More mosaic art by Marlo Bartels--this is Emmy Plaza, outside the Academy of Television Arts and Sciences on Lankershim Blvd in North Hollywood.
The Emmy folks have been here since 1991. Jan Scott, production designer and winner of 11 Emmys herself, is given credit for the grand design of Emmy Plaza, which features a fountain and 27-foot-tall statue of the Emmy Award (hidden by trees in this photo, from Marlo Bartels' blog).
Interestingly, the 1991 Los Angeles Times piece about the TV Academy's opening says it's an 18 foot statue. Maybe it is and the fountain that serves as a pedestal adds another 7 feet?
But none of that has aught to do with Marlo Bartel's work.
Mr. Bartels' contribution to this public plaza--sometimes called Emmy Plaza, or Academy Plaza, or Hall of Fame Plaza--is two 50-foot undulating mosaic statues and seven cubes, all covered with mosaic tiles. The undulating mosaic statues are benches, a form that to this artist allows for endless innovation.
I wasn't able to find any pictures of the cubes, but they are of cracked tile like the meandering long benches that twine between eucalyptus trees.
In the Hall of Fame section of the plaza, busts and statues of iconic TV stars dot the plaza as well.

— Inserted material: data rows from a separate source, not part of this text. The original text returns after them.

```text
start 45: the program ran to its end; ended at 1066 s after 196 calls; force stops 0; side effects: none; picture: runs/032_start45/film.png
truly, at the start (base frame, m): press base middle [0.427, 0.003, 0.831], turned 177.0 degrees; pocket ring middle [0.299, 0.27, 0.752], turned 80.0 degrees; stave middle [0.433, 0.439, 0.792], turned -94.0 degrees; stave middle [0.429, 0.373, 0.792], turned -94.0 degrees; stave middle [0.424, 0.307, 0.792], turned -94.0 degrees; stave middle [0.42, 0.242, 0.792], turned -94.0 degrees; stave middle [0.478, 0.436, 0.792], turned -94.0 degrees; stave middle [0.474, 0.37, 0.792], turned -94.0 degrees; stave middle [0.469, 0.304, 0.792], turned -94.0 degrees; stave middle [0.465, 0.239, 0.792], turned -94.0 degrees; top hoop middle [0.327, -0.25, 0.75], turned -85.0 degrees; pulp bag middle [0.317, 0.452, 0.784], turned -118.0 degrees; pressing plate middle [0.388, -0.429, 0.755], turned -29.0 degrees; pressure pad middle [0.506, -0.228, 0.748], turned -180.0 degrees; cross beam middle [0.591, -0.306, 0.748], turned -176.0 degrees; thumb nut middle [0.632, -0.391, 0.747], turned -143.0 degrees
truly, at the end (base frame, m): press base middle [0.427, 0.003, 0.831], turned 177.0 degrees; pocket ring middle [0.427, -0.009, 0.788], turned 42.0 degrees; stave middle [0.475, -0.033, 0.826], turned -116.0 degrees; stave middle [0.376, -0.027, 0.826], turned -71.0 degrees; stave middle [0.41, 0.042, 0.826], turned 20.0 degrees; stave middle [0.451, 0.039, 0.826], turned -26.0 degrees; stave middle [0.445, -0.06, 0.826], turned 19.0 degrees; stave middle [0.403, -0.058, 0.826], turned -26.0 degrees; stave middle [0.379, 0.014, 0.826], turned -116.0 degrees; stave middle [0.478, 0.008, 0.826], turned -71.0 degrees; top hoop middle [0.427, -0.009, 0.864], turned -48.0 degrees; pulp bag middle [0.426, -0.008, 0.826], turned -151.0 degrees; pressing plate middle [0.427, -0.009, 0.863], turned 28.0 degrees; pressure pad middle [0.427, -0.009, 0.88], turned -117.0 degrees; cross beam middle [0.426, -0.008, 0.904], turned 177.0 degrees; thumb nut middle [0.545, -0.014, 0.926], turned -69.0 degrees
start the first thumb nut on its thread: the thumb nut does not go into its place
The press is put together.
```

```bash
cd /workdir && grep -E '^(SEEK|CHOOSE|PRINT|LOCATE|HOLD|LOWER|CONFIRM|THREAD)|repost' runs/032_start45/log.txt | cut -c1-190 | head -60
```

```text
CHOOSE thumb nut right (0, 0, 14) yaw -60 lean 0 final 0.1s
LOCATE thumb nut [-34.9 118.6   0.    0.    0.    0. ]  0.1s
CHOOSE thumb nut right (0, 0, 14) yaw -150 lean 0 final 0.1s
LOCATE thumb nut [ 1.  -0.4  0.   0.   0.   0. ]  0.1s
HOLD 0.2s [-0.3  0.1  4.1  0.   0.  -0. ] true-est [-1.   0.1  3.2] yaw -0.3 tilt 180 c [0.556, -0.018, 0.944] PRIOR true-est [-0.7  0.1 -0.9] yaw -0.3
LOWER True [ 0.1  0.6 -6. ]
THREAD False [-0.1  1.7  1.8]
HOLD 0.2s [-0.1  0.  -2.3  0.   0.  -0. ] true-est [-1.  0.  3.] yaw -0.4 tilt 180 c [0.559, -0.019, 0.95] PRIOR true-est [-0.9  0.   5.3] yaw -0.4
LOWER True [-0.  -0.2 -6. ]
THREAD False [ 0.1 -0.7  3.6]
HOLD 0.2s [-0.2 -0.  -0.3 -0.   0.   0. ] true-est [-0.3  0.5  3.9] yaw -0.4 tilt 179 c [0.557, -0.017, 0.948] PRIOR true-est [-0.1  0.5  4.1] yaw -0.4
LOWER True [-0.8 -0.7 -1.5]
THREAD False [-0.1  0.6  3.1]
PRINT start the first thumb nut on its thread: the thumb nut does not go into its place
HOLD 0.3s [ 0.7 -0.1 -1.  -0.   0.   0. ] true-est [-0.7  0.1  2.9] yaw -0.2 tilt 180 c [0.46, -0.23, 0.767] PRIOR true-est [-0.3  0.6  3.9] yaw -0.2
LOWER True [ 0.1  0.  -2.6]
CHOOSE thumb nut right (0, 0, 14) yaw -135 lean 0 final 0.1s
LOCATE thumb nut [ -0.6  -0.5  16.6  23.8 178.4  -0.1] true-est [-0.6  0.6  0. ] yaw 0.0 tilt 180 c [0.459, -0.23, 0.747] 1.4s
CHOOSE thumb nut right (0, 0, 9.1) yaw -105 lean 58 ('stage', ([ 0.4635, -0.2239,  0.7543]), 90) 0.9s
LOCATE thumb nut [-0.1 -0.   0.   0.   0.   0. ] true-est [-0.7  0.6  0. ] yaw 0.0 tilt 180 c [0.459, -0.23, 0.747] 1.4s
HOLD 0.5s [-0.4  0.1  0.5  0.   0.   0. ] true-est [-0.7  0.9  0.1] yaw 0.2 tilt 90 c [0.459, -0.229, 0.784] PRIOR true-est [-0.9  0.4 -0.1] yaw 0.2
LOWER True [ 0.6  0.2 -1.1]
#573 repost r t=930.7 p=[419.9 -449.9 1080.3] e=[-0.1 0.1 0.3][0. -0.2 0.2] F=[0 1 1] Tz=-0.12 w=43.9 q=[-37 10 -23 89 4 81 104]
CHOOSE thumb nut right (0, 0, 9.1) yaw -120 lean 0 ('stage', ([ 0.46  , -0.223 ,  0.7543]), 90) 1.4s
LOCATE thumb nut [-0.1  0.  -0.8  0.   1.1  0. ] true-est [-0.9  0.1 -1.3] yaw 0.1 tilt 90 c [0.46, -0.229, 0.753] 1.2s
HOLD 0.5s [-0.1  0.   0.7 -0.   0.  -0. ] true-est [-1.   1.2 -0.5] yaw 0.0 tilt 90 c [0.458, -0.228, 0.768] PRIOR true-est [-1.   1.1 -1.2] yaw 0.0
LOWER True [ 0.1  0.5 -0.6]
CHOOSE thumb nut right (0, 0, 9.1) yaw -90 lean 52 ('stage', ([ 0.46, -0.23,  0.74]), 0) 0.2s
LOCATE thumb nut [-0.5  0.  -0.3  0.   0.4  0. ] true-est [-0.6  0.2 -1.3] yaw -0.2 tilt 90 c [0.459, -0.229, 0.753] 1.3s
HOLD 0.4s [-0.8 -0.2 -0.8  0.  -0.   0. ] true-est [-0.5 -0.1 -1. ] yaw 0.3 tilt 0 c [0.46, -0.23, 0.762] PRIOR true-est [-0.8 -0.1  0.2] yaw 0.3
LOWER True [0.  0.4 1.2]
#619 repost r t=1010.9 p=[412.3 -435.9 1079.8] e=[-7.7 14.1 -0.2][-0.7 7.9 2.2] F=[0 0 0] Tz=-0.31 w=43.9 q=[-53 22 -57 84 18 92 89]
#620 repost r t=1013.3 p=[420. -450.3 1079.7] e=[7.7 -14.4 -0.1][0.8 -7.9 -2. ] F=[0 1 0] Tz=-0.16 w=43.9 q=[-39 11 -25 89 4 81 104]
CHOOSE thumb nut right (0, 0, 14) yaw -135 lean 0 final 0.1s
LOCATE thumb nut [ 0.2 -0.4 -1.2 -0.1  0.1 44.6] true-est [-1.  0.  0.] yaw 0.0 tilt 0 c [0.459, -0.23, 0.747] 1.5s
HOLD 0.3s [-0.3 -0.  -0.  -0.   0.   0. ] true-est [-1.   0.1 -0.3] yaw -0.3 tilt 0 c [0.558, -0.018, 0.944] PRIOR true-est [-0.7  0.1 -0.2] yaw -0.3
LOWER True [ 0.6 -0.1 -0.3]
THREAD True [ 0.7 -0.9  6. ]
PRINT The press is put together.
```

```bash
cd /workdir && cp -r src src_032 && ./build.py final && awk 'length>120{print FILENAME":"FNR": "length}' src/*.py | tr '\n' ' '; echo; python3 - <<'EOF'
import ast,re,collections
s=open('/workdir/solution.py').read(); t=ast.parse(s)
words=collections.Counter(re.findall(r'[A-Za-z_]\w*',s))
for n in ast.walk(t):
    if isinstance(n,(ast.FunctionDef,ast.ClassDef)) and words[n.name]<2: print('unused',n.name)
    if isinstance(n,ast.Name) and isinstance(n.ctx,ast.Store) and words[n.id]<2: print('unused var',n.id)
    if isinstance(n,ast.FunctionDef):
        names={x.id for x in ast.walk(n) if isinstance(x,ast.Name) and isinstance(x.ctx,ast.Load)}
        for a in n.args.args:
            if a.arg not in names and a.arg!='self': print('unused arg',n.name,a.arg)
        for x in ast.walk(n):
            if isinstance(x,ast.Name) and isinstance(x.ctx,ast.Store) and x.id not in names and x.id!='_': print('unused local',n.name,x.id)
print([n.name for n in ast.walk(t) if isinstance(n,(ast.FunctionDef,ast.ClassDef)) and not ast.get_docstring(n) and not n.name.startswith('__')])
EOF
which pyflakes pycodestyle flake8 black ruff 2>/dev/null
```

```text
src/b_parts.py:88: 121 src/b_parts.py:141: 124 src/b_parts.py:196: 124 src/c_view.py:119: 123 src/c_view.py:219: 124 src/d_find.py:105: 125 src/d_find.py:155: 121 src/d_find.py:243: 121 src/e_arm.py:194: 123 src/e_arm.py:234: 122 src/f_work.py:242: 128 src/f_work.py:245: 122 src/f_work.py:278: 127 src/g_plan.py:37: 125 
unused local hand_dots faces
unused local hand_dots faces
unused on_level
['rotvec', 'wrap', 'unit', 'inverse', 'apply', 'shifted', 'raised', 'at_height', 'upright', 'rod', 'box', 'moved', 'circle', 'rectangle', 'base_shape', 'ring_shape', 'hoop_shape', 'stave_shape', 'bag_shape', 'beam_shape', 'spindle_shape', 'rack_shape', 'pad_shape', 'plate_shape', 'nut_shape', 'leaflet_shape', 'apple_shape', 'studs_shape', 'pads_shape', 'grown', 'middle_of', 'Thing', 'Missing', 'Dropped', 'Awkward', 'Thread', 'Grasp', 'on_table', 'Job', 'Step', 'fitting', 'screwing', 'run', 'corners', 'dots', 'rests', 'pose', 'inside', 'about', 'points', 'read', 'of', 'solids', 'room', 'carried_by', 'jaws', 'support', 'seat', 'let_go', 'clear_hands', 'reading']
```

Here's one of Bill Cosby that shows the mosaic bench right next to it.
This last photo and the one above are from the Public Art in LA website, a great source for photos of the individual star bronzes. Those are worth looking at--there's Dinah Shore, Red Skelton, Jackie Gleason, Lucy & Desi, Mary Tyler Moore & Dick van Dyke, Tim Conway, Walt Disney, Johnny Carson, Walter Cronkite, and many more.
The Academy has a detailed and complex history outlined on its site, which only makes me grateful that this post is about the mosaics outside, and not the politics within.